Shellshag is an American two piece punk rock band, formed in 1997, that have released records on Don Giovanni Records, Mauled by Tigers, We Are Busy Bodies, Thrillhouse Records, Plan it X South, Dead Broke Records and their own imprint Starcleaner Records. Their first EP was recorded by Gary Young. Although they never kept careful track, it is estimated that the duo has played upwards of 1,980 shows since their humble beginnings in San Francisco's Mission District. This was achieved by near constant touring, including a year long tour. Shellshag has shared stages across the world with famous acts such as Iggy Pop, The Cramps, The Slits, Laura Stevenson, Ted Leo, Dos, Mike Watt + The Missing Men, The Dicks, AJJ, Kimya Dawson, Screaming Females, Japanther, and The Marked Men to name a few.

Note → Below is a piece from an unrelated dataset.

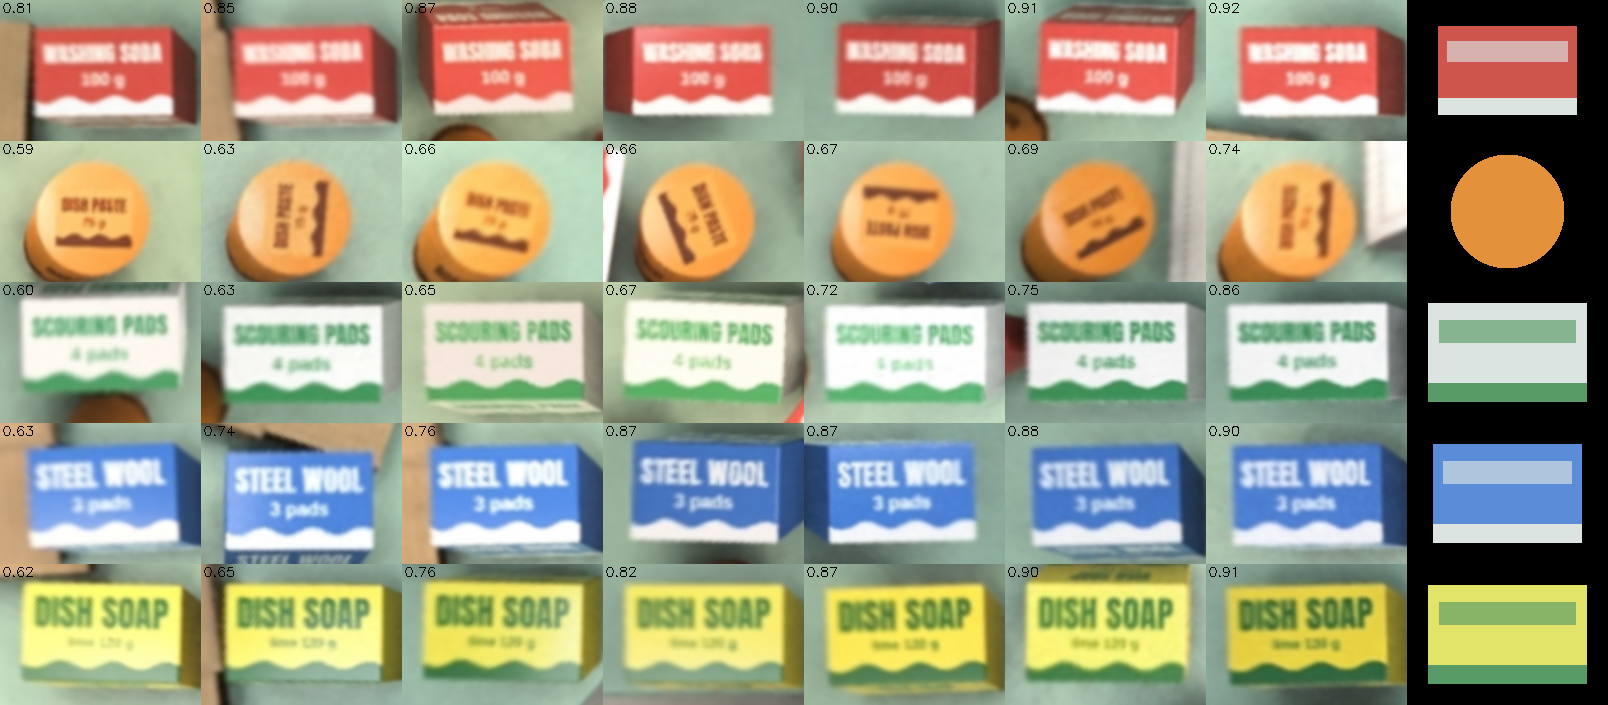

== Pop-culture and media ==
Shellshag's song "Face to Face" from their 2013 album Shellshag Forever is used as the theme song to Chris Gethard's podcast Beautiful Stories From Anonymous People, also known as Beautiful/Anonymous.

Shellshag was the executive producer for the film Here To Be Heard: The Story of The Slits. Jen Shagawat also provided footage for the documentary, which she filmed while road managing a 2008 cross-country USA tour for The Slits. Shellshag toured with the reformed Slits in 2009 as well.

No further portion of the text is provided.